I was definitely a Commodore kid, and BASIC was my first language. Maybe it’s nostalgia, but I still like BASIC for hobby stuff.
oh the memories - I started with Commodore BASIC on the C-64. Second Basic (after 6502 Assembler) was AmigaBasic. Oh god, it was soooo slow. Scrolling though your code, you could watch the lines being printed. Finally I bought (!) GFA Basic - that was great! Probably spoiled my programming habits till now! :)
Thanks, BASIC, for teaching me so much I had to later unlearn in order to not be a garbage programmer.
The first time I tried another programming language, I was confused as to how to write code without using GOTO.
I learned TI BASIC on a Texas Instruments 99/4a back in the very early 80s. Wrote some programs from magazines, saved them on tapes, and went on to automate D&D character creation in an attempt to rules-lawyer an all-PC dwarf army.
Fun fact, though: TI BASIC lived on until at least the late 90s, on the TI graphing calculators that everyone taking Algebra/Trig had to buy – or borrow from the school. I wrote a surreal choose-your-own-adventure game on my calculator, large enough that because of memory limitations, you couldn’t open the file to edit it without deleting another, ancillary file.
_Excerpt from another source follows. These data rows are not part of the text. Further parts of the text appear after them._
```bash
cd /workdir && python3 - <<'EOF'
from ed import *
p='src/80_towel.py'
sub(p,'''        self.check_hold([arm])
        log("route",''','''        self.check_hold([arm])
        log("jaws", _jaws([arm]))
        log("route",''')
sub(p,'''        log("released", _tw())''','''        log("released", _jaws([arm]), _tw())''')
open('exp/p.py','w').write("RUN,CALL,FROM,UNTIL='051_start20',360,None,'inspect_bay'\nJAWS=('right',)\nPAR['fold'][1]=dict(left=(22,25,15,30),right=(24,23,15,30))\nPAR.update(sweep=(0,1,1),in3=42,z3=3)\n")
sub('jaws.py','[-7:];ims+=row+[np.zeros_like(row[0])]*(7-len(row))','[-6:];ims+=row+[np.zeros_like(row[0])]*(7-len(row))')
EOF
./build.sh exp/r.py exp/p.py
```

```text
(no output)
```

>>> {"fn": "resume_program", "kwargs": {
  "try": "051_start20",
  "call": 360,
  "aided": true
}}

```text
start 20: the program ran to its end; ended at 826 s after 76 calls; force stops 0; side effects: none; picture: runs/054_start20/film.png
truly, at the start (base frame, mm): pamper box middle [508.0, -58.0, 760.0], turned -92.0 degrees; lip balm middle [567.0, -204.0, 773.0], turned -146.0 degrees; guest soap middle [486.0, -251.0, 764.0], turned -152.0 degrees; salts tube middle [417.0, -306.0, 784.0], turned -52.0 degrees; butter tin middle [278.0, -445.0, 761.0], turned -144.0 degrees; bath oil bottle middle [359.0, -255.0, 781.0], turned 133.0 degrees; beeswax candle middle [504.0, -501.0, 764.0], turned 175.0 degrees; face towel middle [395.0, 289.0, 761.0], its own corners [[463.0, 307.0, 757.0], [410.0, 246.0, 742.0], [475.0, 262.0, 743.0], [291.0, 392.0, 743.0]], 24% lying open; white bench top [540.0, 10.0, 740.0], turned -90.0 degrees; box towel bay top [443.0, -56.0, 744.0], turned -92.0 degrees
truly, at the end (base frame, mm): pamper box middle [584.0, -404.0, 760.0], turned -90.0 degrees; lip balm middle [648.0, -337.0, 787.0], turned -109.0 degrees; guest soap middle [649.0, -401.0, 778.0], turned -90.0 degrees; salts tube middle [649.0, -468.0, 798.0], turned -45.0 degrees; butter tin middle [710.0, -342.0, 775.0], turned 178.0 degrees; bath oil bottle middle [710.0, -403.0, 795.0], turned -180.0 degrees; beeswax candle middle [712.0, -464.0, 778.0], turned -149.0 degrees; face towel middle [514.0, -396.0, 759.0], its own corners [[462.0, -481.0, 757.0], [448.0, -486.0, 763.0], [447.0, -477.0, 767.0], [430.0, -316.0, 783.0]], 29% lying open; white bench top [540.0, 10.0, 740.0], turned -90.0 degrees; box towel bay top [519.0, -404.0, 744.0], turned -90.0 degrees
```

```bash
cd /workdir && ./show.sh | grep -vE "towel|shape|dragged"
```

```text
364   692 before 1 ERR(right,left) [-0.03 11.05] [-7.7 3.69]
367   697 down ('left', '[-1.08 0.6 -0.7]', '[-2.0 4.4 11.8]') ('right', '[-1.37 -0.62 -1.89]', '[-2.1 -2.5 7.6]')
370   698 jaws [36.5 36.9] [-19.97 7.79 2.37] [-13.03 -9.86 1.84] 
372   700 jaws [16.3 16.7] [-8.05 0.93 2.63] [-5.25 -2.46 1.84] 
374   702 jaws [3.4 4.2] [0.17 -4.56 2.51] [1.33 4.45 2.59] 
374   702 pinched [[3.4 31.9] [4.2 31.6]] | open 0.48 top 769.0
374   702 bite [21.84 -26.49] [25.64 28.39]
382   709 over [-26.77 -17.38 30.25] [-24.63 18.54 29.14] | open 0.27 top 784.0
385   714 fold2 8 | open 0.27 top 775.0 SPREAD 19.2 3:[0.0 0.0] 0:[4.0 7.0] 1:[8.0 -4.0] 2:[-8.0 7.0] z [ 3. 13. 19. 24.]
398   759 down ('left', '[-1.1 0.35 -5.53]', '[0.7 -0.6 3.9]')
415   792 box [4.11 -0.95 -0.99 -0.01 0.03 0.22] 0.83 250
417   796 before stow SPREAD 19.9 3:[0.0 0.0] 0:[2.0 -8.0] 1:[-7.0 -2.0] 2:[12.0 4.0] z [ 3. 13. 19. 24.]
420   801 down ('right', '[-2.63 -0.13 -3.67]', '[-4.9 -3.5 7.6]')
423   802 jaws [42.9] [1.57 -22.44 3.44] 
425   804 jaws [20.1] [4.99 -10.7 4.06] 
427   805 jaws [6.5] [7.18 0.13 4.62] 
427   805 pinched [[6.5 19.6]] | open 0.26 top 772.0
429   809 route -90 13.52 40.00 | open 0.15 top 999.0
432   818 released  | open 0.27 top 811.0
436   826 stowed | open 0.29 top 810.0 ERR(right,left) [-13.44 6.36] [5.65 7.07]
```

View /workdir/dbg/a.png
And since you could transfer programs via a proprietary cable, I put that game on every school calculator and as many of my friends’ as wanted it. It was still there years later when I visited.
This is that real gangster shit in case any of you were wondering
I remember typing in BASIC programs from printed magazines. That’s how I got my start.
I bought a year’s subscription to Timex Sinclair User, which folded like four months later.
Easiest Hello World program ever was in BASIC.
10 PRINT "Hello World" 20 GOTO 10
Don’t even have to call a library or declare a variable! Meanwhile, I can’t even remember the shit you need to put in front of every C/C++ program (HREF/void.h or something; it’s usually there automatically these days in some compilers, like Visual Studio).
C
#include <stdio.h>
int main() {
printf(“Hello, world”);
return 0;
}
C++
#include <iostream>
int main() {
std::cout << “Hello, world” << std::endl;
return 0;
}
BBC BASIC was best BASIC. Fight me.
In a world with GORILLA.BAS and NIBBLES.BAS, I simply cannot reject the QBASIC faith with which I was raised.
I was taught QBASIC at school… in 2003.
DoDDS is weird.
There is an open source implementation of BBC Basic for modern systems that’s being actively developed - BBC BASIC for SDL 2.0.
It is great with lots of libraries. I am writing a game in it right now.
Can something really “turn 60” if it is dead, though?